If you’re quoting more than a sentence, it can be nice to indent it. If you do that:

Capitalise. You don’t need to use quotation marks and if you omit some text […] stick an ellipsis in square brackets. Don’t forget punctuation – you don’t want to leave people hanging.

Embedding bits and bobs

Want to pop in a video? Great! Be sure to reference it in the text too.

If you need quotation marks, use ‘singles’. The video caption must end with punctuation.

What about a picture?

image Don’t forget to check the license on the photo – it must be (minimum) Creative Commons Attribution – and use a full stop. If it's a screenshot, simply write 'Screenshot'

The above gives you the image below.

image ‘Single quotation marks’ in captions, and don’t forget a full stop. Credit/Source without a full stop, CC BY-NC-SA

It’s nice to use lists. If you need dot points:

  • don’t capitalise
  • no punctuation after list items
  • except the final one.

For numbered lists, the rules are the same:

  1. don’t capitalise
  2. no punctuation after list items
  3. except the final one.

A bit of style

image Portrait-oriented images usually look best on the left or right, while landscape orientations look best centred. Credit/Source without a full stop, CC BY

For dashes in sentences, use an em dash surrounded by spaces – check these guys out – not an en dash. You can get an em dash on a Mac by holding down the option key, then hitting the dash key. En dashes are for hyphenated words, such as a devil-may-care cat on a Roomba.

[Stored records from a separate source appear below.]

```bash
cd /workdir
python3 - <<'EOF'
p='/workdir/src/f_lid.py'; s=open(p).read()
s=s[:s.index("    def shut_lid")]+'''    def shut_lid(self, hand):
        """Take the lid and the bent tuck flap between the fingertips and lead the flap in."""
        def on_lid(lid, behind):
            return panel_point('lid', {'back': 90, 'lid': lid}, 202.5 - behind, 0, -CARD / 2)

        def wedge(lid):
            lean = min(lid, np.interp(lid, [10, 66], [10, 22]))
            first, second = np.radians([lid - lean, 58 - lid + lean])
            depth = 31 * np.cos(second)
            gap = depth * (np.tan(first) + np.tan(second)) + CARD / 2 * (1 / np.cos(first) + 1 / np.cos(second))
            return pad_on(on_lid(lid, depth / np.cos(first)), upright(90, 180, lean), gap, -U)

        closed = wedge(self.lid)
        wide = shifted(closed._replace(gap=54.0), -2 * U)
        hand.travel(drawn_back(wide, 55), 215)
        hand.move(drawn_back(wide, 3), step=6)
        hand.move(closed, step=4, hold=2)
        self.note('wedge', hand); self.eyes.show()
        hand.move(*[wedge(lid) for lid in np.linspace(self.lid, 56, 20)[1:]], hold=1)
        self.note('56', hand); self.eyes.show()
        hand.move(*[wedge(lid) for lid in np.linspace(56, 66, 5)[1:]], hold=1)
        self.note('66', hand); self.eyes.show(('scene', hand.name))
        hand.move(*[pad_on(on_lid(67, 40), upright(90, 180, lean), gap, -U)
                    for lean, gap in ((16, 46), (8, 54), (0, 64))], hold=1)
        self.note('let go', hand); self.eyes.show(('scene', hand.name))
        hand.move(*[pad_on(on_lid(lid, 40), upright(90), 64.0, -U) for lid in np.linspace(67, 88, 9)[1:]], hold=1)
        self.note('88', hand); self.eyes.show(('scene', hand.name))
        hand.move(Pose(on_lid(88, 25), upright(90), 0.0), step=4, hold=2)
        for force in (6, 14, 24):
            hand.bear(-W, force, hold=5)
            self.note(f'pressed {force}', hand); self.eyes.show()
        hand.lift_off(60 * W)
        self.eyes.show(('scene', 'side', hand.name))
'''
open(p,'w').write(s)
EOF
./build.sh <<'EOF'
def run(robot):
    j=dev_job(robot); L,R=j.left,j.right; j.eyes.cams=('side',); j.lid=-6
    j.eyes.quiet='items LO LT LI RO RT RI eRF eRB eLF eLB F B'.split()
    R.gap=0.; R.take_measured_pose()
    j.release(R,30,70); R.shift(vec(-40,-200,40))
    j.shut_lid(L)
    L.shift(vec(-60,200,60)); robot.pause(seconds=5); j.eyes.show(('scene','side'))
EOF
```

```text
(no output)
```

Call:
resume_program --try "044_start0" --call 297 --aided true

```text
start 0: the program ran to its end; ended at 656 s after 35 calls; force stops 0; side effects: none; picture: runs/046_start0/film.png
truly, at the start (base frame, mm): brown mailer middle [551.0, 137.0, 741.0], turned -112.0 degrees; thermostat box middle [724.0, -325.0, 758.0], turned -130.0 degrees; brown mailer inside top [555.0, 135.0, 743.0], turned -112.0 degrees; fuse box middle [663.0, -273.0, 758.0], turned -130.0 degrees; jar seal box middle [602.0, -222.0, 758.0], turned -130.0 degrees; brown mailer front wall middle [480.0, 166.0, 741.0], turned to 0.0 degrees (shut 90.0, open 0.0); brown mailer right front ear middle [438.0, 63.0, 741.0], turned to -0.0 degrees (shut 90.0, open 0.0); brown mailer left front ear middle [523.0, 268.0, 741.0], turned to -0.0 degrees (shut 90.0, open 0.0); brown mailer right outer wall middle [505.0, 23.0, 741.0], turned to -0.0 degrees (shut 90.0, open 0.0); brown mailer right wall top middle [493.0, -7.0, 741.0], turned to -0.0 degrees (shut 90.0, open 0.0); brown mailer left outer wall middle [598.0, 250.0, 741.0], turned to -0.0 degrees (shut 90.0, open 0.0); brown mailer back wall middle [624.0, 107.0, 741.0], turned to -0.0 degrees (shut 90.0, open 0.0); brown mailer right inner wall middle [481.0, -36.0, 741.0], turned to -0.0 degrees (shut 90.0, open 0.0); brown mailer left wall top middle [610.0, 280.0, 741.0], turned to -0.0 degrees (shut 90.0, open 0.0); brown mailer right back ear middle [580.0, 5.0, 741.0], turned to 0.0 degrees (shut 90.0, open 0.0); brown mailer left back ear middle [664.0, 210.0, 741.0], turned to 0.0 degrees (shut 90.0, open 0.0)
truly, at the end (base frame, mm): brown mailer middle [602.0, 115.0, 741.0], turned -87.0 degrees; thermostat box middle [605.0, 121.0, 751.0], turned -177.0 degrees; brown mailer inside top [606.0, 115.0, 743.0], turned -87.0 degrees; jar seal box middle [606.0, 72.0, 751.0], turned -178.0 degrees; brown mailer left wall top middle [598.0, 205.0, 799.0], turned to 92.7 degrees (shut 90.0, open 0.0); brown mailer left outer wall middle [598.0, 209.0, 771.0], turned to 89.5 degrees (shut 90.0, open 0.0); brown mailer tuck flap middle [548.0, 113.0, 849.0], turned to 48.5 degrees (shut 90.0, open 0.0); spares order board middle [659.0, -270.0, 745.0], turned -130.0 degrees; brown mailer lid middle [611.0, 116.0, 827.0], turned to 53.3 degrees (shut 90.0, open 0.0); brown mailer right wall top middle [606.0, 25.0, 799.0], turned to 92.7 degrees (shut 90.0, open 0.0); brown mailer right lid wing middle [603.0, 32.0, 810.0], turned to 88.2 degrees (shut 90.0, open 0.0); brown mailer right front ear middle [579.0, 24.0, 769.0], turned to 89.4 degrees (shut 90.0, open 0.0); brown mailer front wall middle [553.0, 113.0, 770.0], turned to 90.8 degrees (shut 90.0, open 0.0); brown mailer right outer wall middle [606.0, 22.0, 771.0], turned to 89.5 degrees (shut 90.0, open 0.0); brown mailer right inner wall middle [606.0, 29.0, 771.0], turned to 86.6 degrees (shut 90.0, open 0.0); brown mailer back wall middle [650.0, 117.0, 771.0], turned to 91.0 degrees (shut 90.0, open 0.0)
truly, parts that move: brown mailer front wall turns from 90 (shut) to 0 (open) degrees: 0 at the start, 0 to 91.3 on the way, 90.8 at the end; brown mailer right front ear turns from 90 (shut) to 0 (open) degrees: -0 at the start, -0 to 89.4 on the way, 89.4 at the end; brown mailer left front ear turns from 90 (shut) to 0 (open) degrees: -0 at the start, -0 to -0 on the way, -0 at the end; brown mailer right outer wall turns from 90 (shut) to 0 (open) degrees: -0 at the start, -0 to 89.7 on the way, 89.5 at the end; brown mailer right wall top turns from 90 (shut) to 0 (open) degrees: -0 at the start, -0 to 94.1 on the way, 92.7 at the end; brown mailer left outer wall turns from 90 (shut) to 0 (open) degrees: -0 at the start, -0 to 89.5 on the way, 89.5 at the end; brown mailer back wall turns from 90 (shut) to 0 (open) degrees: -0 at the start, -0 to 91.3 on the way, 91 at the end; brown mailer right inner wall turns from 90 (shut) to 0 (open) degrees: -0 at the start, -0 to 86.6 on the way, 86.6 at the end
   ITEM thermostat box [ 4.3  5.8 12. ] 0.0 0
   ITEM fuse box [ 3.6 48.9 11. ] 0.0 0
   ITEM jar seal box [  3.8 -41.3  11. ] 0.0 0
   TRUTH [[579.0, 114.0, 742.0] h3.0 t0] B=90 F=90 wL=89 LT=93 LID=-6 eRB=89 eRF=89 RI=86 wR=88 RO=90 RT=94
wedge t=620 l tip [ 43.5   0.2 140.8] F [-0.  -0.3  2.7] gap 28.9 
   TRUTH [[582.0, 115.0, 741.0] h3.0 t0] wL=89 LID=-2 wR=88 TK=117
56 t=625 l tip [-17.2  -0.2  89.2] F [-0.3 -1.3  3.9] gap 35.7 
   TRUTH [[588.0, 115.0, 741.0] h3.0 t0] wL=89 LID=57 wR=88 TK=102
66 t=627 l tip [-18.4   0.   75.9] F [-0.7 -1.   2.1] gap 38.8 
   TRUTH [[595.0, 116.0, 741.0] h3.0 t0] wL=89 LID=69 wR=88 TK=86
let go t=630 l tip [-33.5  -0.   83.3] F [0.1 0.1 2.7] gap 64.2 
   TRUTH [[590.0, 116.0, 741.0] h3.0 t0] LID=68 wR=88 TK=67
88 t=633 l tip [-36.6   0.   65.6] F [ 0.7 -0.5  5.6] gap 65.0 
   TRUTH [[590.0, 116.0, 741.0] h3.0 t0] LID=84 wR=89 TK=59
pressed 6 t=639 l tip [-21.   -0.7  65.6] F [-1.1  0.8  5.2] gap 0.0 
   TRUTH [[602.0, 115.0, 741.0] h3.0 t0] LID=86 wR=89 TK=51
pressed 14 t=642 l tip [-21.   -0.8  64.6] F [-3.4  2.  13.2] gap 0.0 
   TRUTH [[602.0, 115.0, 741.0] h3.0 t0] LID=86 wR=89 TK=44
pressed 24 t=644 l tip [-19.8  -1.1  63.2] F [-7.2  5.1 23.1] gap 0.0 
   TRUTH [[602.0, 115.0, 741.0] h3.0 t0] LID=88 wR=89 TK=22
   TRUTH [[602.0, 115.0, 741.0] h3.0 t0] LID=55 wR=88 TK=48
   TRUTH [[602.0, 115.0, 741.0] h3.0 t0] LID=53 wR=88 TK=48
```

For ellipses, be sure there is a space … either side of the three dots, unless you’re denoting omitted text (see indented text above).

Italicise genus and species names – such as Homo sapiens – and foreign words such as laissez-faire. Not book names or journals, though.

When inserting links, don’t link punctuation such as “quotation marks” and full stops. If you are linking to something with an acronym, link the acronym rather than the full name, such as the Roomba Cat Appreciation Society (RCAS).

From letters to numbers

Spell out numbers from one to ten, and 11 upwards in digits. If you’re talking percentages, use the % symbol.

In Australia and the UK, temperature is measured in Centigrade – not Fahrenheit – and is simply denoted with a C: the weather was a balmy 30C today.

Money, honey? If the amount is from Australia, refer to it in A$, such as A$7 Medicare co-payment. Similarly, if it’s US dollars, they’re US$ – such as US$3 million worth of cats on Roombas. Do this throughout – sometimes one article will switch currencies multiple times.

Unless they’re postcodes, zip codes or years, numbers with four digits or more need commas. I watched 1,000 cat videos on YouTube in 2013. Dates go like this: September 1 2001.